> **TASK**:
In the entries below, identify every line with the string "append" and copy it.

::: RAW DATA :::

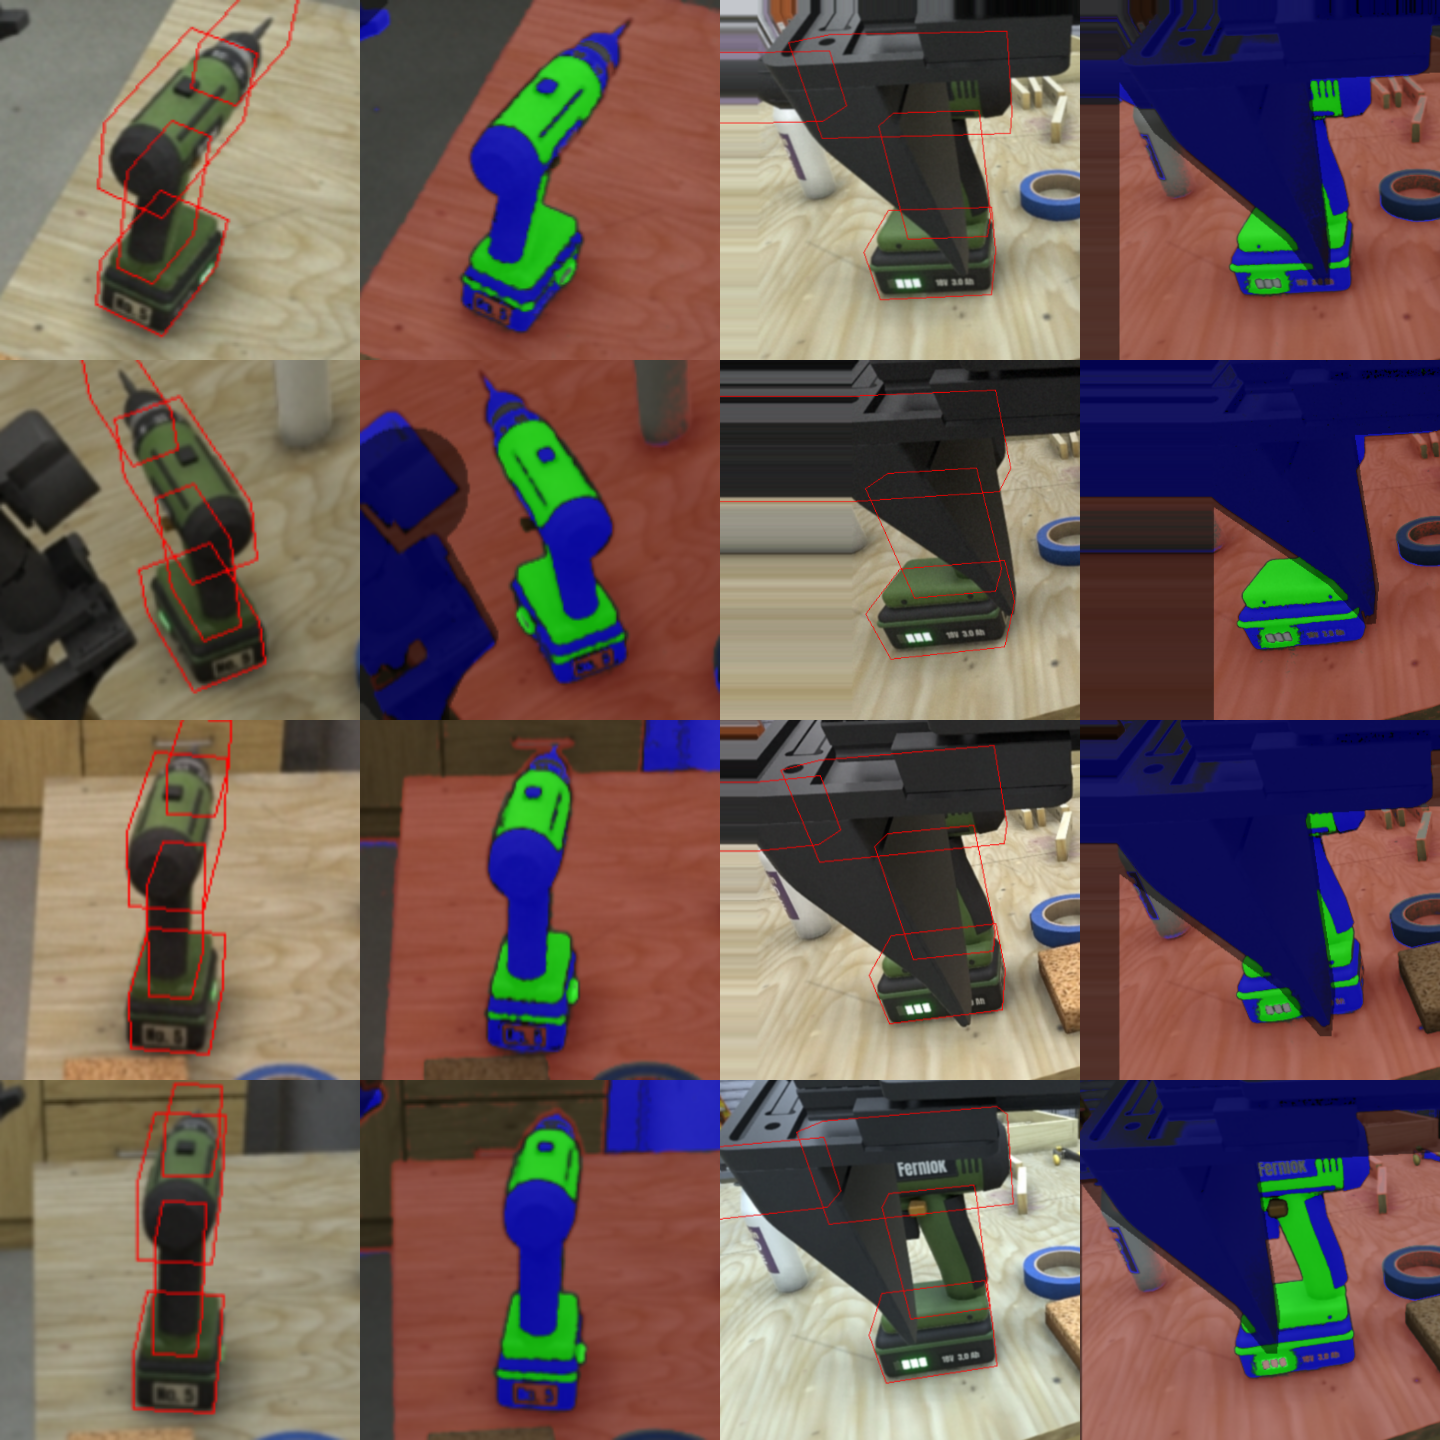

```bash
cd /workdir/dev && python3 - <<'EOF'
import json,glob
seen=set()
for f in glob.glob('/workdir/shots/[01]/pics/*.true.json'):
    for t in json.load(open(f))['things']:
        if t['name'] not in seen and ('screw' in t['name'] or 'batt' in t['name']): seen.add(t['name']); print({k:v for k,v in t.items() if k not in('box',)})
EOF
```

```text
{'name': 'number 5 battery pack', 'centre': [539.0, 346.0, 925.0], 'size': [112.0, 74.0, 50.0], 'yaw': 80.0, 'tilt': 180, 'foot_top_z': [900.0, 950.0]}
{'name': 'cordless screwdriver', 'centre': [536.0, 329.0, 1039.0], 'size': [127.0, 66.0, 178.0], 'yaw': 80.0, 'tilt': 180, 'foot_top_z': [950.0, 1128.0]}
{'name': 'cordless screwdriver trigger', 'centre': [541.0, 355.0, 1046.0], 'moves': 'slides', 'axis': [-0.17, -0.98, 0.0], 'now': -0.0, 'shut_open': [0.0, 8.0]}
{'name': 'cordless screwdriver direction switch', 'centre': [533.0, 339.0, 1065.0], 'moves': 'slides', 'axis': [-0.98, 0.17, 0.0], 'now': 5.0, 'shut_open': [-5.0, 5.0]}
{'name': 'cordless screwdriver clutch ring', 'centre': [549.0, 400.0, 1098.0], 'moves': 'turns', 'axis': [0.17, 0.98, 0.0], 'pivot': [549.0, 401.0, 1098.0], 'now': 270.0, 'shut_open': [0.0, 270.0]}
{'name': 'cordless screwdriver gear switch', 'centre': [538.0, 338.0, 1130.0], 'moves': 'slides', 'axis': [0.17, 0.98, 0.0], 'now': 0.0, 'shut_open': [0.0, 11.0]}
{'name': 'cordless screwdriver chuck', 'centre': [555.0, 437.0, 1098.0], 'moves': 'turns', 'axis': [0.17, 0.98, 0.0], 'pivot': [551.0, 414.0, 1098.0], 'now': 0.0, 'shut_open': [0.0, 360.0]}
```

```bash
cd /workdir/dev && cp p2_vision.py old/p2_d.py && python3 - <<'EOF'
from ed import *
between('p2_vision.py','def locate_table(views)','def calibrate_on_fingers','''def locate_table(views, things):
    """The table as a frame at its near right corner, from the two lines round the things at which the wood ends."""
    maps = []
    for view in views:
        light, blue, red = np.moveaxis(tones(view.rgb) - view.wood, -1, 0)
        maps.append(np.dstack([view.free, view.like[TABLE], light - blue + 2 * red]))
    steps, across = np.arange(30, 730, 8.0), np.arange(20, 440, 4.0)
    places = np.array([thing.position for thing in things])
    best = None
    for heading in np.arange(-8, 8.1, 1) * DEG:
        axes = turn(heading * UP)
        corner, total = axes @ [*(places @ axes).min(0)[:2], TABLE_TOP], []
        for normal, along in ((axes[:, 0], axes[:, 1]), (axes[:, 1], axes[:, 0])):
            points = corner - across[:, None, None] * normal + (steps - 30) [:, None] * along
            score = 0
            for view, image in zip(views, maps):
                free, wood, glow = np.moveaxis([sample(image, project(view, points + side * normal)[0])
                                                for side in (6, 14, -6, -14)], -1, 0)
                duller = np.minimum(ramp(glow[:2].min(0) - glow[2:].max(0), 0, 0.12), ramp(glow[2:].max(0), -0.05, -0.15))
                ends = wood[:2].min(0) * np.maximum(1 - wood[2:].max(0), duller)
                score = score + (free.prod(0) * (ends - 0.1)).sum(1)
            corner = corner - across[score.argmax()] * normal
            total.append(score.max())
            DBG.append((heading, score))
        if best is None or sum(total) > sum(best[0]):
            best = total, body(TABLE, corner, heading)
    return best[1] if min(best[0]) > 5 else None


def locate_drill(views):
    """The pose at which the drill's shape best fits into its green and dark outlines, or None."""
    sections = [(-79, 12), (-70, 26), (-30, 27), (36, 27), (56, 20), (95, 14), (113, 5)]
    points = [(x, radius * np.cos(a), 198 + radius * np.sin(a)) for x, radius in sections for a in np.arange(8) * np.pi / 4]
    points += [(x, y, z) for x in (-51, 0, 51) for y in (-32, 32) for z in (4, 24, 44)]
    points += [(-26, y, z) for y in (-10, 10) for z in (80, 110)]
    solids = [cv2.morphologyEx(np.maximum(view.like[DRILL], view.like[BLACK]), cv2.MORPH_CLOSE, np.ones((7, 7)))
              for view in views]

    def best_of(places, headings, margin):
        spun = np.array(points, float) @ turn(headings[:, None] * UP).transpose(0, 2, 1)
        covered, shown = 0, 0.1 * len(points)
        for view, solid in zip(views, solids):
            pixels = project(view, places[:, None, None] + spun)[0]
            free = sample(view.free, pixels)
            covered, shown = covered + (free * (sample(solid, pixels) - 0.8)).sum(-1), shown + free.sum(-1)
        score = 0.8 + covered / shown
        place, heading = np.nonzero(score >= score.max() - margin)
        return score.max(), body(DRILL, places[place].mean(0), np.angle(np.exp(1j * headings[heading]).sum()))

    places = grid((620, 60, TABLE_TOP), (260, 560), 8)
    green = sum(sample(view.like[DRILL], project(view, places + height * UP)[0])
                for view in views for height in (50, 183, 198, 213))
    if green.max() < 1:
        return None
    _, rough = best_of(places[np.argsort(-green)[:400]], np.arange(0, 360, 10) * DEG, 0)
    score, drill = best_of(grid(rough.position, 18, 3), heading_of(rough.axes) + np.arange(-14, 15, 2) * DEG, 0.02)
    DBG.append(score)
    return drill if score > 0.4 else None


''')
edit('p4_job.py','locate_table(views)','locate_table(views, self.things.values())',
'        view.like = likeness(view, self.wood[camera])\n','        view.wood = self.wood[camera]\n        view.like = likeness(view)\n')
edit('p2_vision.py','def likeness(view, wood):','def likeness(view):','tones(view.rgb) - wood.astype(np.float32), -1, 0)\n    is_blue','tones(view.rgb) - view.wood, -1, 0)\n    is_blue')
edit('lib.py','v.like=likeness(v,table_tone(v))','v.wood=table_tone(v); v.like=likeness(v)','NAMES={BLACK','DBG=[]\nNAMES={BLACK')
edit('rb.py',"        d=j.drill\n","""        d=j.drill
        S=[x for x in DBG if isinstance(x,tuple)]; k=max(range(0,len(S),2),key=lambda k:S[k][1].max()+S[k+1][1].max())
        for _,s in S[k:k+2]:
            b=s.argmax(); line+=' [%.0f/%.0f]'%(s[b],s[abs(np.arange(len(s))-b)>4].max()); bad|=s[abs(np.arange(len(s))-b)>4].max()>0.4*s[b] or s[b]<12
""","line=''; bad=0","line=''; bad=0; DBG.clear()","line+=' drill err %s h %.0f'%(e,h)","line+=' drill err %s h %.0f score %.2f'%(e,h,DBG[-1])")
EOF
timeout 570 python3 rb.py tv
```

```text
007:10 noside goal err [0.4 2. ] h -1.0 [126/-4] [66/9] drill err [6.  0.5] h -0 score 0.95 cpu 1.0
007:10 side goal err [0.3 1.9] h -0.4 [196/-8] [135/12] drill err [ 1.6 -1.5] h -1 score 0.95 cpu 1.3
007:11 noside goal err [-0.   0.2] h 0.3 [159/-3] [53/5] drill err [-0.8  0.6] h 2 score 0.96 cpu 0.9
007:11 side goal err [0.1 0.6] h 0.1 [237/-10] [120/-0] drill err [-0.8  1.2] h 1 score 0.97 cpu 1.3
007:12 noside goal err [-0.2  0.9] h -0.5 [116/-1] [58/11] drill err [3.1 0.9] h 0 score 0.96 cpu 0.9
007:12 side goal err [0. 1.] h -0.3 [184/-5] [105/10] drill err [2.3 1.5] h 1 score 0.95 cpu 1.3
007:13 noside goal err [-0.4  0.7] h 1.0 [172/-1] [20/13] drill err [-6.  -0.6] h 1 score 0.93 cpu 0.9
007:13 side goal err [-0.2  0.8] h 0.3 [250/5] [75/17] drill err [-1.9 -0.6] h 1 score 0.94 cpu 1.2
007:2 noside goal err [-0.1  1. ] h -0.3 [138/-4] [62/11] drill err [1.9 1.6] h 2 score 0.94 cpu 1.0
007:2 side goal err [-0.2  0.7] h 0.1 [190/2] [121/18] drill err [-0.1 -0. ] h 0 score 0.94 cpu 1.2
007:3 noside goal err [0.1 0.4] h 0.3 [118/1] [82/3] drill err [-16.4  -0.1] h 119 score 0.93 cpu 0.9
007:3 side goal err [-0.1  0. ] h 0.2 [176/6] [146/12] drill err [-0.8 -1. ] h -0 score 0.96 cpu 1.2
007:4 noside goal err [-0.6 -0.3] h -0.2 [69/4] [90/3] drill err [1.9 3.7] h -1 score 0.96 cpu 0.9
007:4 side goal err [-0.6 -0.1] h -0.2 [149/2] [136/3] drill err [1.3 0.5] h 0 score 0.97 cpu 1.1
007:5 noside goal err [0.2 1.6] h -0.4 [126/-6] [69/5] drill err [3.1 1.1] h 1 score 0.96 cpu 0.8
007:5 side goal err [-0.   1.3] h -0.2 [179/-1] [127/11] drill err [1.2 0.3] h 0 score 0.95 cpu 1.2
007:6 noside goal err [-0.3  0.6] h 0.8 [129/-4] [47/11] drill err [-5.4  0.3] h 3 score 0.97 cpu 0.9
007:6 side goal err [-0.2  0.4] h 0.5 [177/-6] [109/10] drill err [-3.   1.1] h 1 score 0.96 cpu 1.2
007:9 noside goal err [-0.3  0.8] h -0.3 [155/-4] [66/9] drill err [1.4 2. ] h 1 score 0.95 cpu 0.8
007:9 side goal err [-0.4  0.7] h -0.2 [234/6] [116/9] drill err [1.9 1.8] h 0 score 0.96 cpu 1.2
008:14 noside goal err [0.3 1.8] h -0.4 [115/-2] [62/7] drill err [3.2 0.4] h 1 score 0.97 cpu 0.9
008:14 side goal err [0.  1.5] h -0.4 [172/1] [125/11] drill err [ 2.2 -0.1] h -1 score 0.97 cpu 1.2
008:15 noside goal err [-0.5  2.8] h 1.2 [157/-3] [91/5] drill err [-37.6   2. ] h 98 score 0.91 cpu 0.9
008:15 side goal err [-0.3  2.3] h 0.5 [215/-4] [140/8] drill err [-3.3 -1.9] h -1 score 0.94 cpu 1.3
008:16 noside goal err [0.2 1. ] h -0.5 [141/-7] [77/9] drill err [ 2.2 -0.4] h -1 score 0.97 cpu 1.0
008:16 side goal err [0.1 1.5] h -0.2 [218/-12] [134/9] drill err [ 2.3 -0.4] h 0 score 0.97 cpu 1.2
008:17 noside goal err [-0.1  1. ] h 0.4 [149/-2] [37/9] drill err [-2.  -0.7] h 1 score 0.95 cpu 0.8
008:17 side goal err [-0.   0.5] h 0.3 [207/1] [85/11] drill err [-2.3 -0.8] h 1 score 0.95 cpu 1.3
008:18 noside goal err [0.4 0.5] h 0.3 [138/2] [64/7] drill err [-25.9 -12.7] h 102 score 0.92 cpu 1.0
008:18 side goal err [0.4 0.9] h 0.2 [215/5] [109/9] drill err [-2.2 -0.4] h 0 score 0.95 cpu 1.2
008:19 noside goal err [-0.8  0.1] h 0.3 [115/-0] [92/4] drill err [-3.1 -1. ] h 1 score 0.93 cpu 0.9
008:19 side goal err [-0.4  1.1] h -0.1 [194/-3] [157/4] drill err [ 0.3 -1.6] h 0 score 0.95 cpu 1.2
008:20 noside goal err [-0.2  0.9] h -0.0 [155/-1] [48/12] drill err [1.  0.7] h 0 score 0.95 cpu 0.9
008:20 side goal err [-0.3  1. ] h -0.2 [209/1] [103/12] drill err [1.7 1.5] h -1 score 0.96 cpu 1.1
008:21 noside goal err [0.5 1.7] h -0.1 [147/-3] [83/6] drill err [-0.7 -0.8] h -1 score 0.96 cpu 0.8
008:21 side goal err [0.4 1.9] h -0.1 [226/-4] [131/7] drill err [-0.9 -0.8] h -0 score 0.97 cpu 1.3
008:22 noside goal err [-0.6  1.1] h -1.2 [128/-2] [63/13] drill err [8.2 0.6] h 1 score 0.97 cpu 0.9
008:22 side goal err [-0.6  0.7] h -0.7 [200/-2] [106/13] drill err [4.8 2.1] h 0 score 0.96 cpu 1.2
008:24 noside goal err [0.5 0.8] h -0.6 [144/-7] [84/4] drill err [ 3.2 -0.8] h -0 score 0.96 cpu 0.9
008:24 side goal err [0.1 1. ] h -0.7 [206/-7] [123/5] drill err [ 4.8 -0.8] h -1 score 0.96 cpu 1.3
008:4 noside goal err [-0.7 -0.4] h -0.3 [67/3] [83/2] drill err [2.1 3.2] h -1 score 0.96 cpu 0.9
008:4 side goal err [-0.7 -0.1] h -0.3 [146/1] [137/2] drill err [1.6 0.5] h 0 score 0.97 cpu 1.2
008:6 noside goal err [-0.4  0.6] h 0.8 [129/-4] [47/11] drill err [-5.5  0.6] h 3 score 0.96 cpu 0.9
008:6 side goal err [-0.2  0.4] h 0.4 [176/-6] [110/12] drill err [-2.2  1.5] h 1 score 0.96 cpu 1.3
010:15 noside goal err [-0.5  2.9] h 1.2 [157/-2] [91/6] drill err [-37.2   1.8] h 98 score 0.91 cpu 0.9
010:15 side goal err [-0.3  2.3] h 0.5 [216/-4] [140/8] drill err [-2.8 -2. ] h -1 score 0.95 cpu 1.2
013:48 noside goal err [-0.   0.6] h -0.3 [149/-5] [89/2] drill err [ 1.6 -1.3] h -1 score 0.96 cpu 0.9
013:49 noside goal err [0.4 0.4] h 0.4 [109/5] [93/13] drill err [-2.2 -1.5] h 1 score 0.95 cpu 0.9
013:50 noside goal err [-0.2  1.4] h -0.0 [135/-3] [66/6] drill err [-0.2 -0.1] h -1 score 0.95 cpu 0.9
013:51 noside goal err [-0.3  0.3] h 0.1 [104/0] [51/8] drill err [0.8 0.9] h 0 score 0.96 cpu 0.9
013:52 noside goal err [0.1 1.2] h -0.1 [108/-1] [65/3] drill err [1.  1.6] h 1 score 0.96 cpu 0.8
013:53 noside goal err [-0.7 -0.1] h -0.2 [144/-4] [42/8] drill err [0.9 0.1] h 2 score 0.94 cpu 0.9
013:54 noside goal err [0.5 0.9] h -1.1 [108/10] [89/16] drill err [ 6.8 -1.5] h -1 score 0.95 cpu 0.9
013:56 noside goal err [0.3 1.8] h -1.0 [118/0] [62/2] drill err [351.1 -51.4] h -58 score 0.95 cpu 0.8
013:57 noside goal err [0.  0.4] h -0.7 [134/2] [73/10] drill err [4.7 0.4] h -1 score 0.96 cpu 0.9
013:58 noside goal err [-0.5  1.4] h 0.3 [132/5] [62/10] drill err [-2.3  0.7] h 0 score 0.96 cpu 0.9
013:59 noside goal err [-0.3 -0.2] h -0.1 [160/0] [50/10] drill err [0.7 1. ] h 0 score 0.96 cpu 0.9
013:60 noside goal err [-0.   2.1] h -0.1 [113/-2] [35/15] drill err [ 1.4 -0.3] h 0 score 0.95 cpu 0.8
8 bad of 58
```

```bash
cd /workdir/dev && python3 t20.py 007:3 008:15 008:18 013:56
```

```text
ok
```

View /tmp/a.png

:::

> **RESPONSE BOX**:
        maps.append(np.dstack([view.free, view.like[TABLE], light - blue + 2 * red]))
            total.append(score.max())
            DBG.append((heading, score))
    DBG.append(score)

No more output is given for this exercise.